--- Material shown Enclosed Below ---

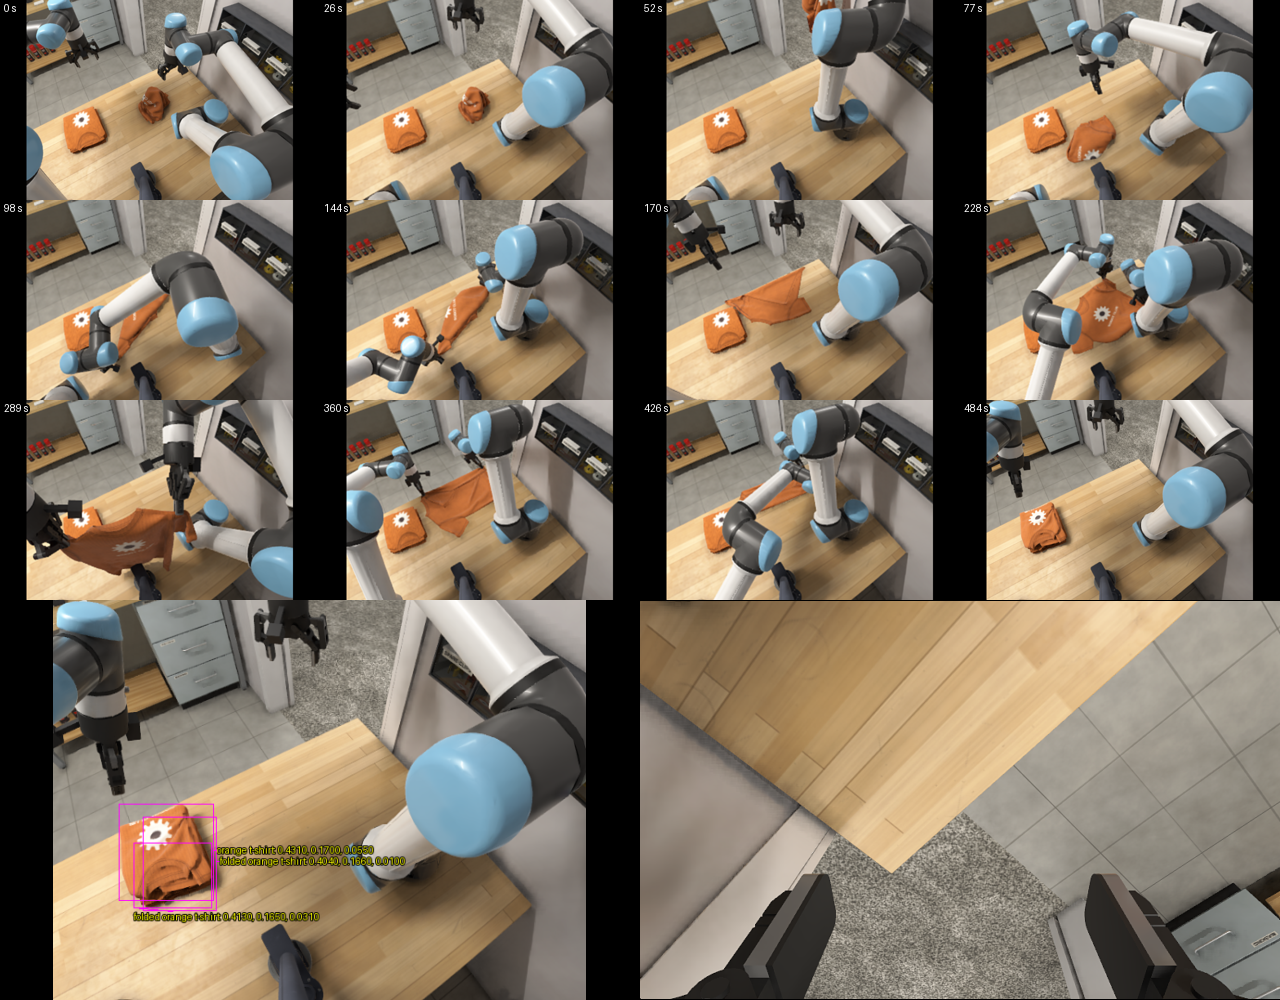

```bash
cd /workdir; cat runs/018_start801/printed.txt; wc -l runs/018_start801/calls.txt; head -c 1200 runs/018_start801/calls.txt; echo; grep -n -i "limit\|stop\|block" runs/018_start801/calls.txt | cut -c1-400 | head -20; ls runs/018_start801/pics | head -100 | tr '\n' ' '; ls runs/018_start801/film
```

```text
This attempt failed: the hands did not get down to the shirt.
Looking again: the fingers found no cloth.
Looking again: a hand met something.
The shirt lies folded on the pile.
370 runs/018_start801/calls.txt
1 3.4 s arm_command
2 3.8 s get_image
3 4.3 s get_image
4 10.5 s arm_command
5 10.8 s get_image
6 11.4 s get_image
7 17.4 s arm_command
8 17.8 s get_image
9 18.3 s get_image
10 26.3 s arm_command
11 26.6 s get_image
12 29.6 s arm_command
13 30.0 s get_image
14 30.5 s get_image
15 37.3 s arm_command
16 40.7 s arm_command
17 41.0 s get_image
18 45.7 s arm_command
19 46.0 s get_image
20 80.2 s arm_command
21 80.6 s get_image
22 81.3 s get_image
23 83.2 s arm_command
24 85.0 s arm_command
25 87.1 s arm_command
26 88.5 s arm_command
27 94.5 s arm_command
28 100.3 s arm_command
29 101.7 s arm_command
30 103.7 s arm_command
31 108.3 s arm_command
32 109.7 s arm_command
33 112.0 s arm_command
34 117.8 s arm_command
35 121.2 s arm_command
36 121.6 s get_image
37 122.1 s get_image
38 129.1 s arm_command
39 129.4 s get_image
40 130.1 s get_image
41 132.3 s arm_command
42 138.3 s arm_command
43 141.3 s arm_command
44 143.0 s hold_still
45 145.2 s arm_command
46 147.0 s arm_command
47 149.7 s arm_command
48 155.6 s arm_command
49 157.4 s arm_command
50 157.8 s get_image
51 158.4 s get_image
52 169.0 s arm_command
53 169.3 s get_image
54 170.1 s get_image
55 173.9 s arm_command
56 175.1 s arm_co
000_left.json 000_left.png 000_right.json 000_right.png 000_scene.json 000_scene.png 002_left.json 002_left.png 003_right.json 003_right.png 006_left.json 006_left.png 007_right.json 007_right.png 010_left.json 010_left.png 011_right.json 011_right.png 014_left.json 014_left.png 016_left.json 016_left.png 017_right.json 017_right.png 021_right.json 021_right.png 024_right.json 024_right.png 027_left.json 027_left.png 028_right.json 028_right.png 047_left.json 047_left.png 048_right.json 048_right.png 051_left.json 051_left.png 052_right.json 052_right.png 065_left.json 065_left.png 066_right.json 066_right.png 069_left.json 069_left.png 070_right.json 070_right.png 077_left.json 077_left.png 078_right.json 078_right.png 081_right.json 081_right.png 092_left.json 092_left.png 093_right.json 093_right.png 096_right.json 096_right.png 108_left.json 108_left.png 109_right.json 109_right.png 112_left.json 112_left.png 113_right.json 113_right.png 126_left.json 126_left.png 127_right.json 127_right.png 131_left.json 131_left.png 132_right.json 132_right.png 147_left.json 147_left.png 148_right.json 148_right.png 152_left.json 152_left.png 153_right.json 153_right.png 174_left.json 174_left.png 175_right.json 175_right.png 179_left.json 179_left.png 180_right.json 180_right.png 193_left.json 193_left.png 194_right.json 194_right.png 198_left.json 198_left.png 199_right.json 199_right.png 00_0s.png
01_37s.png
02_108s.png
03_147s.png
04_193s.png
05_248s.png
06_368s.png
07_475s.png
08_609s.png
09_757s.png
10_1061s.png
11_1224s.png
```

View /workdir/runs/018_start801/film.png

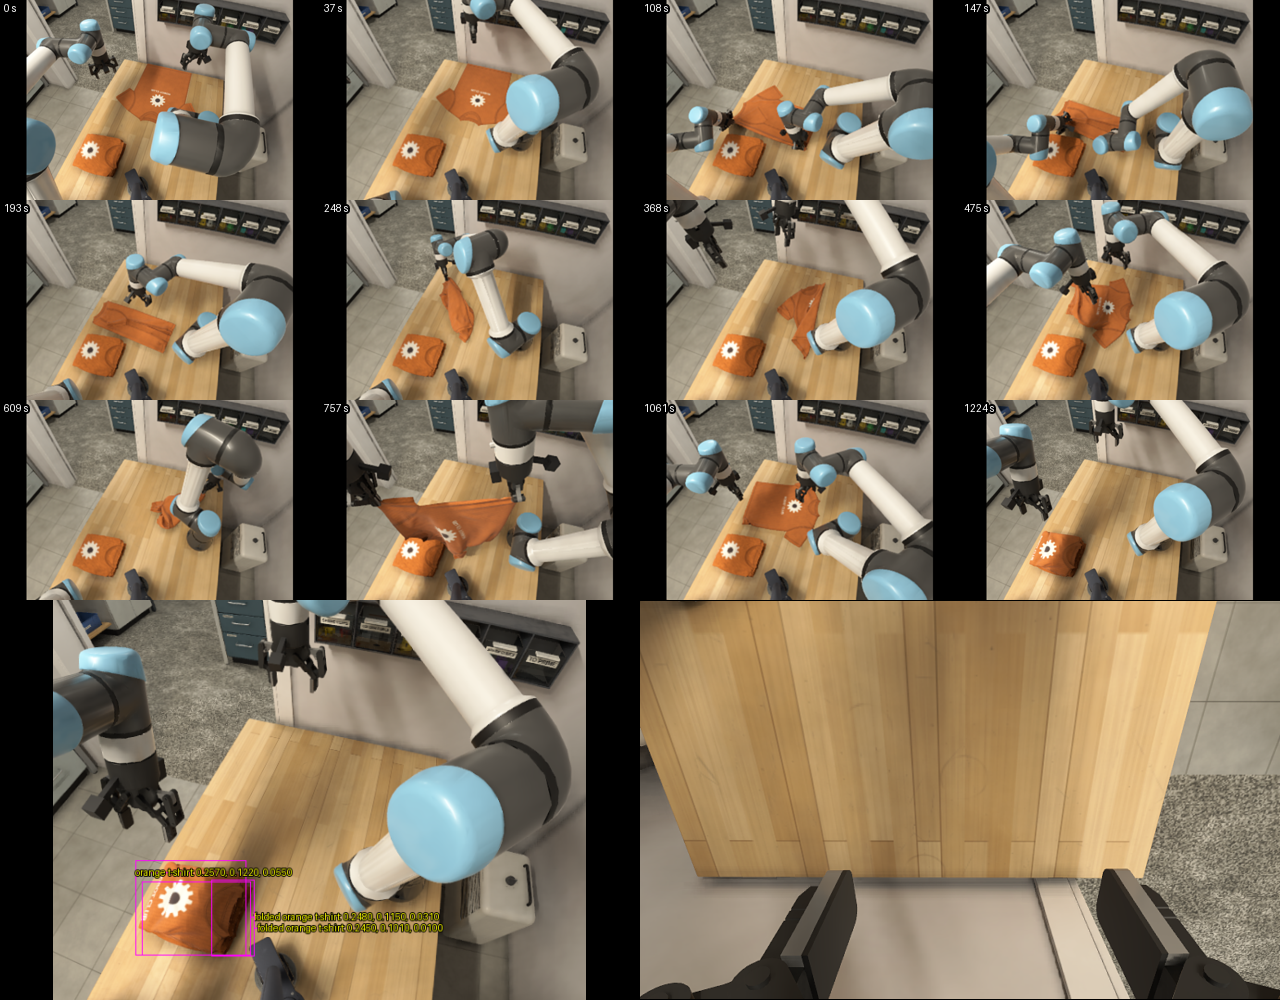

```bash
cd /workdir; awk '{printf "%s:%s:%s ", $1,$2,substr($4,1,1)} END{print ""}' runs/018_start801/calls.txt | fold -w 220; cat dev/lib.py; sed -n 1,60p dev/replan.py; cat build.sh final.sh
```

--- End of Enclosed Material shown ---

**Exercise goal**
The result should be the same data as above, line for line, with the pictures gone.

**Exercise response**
```bash
cd /workdir; cat runs/018_start801/printed.txt; wc -l runs/018_start801/calls.txt; head -c 1200 runs/018_start801/calls.txt; echo; grep -n -i "limit\|stop\|block" runs/018_start801/calls.txt | cut -c1-400 | head -20; ls runs/018_start801/pics | head -100 | tr '\n' ' '; ls runs/018_start801/film
```

```text
This attempt failed: the hands did not get down to the shirt.
Looking again: the fingers found no cloth.
Looking again: a hand met something.
The shirt lies folded on the pile.
370 runs/018_start801/calls.txt
1 3.4 s arm_command
2 3.8 s get_image
3 4.3 s get_image
4 10.5 s arm_command
5 10.8 s get_image
6 11.4 s get_image
7 17.4 s arm_command
8 17.8 s get_image
9 18.3 s get_image
10 26.3 s arm_command
11 26.6 s get_image
12 29.6 s arm_command
13 30.0 s get_image
14 30.5 s get_image
15 37.3 s arm_command
16 40.7 s arm_command
17 41.0 s get_image
18 45.7 s arm_command
19 46.0 s get_image
20 80.2 s arm_command
21 80.6 s get_image
22 81.3 s get_image
23 83.2 s arm_command
24 85.0 s arm_command
25 87.1 s arm_command
26 88.5 s arm_command
27 94.5 s arm_command
28 100.3 s arm_command
29 101.7 s arm_command
30 103.7 s arm_command
31 108.3 s arm_command
32 109.7 s arm_command
33 112.0 s arm_command
34 117.8 s arm_command
35 121.2 s arm_command
36 121.6 s get_image
37 122.1 s get_image
38 129.1 s arm_command
39 129.4 s get_image
40 130.1 s get_image
41 132.3 s arm_command
42 138.3 s arm_command
43 141.3 s arm_command
44 143.0 s hold_still
45 145.2 s arm_command
46 147.0 s arm_command
47 149.7 s arm_command
48 155.6 s arm_command
49 157.4 s arm_command
50 157.8 s get_image
51 158.4 s get_image
52 169.0 s arm_command
53 169.3 s get_image
54 170.1 s get_image
55 173.9 s arm_command
56 175.1 s arm_co
000_left.json 000_left.png 000_right.json 000_right.png 000_scene.json 000_scene.png 002_left.json 002_left.png 003_right.json 003_right.png 006_left.json 006_left.png 007_right.json 007_right.png 010_left.json 010_left.png 011_right.json 011_right.png 014_left.json 014_left.png 016_left.json 016_left.png 017_right.json 017_right.png 021_right.json 021_right.png 024_right.json 024_right.png 027_left.json 027_left.png 028_right.json 028_right.png 047_left.json 047_left.png 048_right.json 048_right.png 051_left.json 051_left.png 052_right.json 052_right.png 065_left.json 065_left.png 066_right.json 066_right.png 069_left.json 069_left.png 070_right.json 070_right.png 077_left.json 077_left.png 078_right.json 078_right.png 081_right.json 081_right.png 092_left.json 092_left.png 093_right.json 093_right.png 096_right.json 096_right.png 108_left.json 108_left.png 109_right.json 109_right.png 112_left.json 112_left.png 113_right.json 113_right.png 126_left.json 126_left.png 127_right.json 127_right.png 131_left.json 131_left.png 132_right.json 132_right.png 147_left.json 147_left.png 148_right.json 148_right.png 152_left.json 152_left.png 153_right.json 153_right.png 174_left.json 174_left.png 175_right.json 175_right.png 179_left.json 179_left.png 180_right.json 180_right.png 193_left.json 193_left.png 194_right.json 194_right.png 198_left.json 198_left.png 199_right.json 199_right.png 00_0s.png
01_37s.png
02_108s.png
03_147s.png
04_193s.png
05_248s.png
06_368s.png
07_475s.png
08_609s.png
09_757s.png
10_1061s.png
11_1224s.png
```

View /workdir/runs/018_start801/film.png


```bash
cd /workdir; awk '{printf "%s:%s:%s ", $1,$2,substr($4,1,1)} END{print ""}' runs/018_start801/calls.txt | fold -w 220; cat dev/lib.py; sed -n 1,60p dev/replan.py; cat build.sh final.sh
```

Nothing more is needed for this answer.